Rukawa sollevò la cornetta

“Mamma?”

“Kaede…” eccepì dall’altro capo del telefono con voce sommessa, forse aveva pianto,

“Che succede?” le chiese decisamente seccato il ragazzo: non aveva mai amato troppo i propri genitori, erano pesanti, sempre in pena, impiccioni ecc. Peggio ancora, pretendevano d’instaurare con lui il solito rapporto “I miei genitori sono i miei migliori amici”! A lui certe idiozie non interessavano per niente, non avrebbe mai sopportato di farsi vedere in giro per i pub a braccetto con suo padre, e suo padre l’aveva capito. Quelle poche volte che era a casa o lo ignorava completamente, o lo trattava con freddezza manco fosse un automa. Non si sentiva a suo agio a casa, non si sentiva a suo agio in camera, non si sentiva a suo agio la sera mentre cenavano assieme, c’era solo una persona in mezzo a quel caos che lo comprendesse, ed era solo la sua piccola Mi…

“La tua sorellina, Miyu ha fatto un incidente”…appunto, l’unica persona che contasse davvero per lui era solo la sua sorellina, se le fosse successo qualcosa sarebbe morto. Aveva solo 7 anni, ma nonostante questo…nonostante questo…

“C- cosa?”

“Ho detto che Miyu ha fatto un incidente!”

Sbiancò. Non aveva uno specchio sotto agli occhi, ma era certo di esser diventato esangue come un cadavere.

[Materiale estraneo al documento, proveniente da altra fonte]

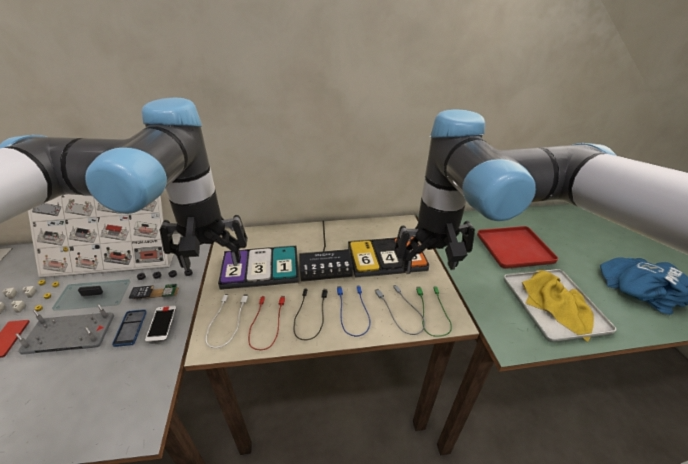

“Miyu…Miyu ha fatto un incidente?”

“Sono all’ospedale. Per favore raggiungimi subito”. Si passò una mano sul volto

“Come sta lei?” le chiese sforzandosi di nascondere il fremito che gli usciva dalla gola

“Kaede…”

“COME STA LEI?” sua madre dall’altra capo del telefono ammutolì: non aveva mai sentito suo figlio urlare prima d’ora…qualcuno avrebbe potuto dire “ma che razza di madre sei?” ma Kaede non era certo il figlio che tutti sognavano. Certo, lei lo amava ed era orgogliosa di lui, ma lui…perché si rinchiudeva in sé stesso a qual modo? Provare ad aprirlo era stato inutile, e anche tentare di diventargli amica. Spesso pensava che suo figlio la odiava…

“N- non lo so. La stanno ancora visitando. Ma è molto importante che tu venga qui subito!”

“Vengo” rispose il ragazzo e tagliò subito la conversazione. Appoggiò i gomiti sulla mensola che reggeva l’apparecchio telefonico e nascose il viso tra le mani.

“Va tutto bene? Stai tremando…” la voce di Mitsui lo fece sussultare, si girò

“Dì ad Akagi che sono andato via.” Mitsui gli poggiò una mano sulla spalla

“E’ successo qualcosa?”

“Niente!”.

 

Si scrollò di dosso la mano dell’amico e corse negli spogliatoi.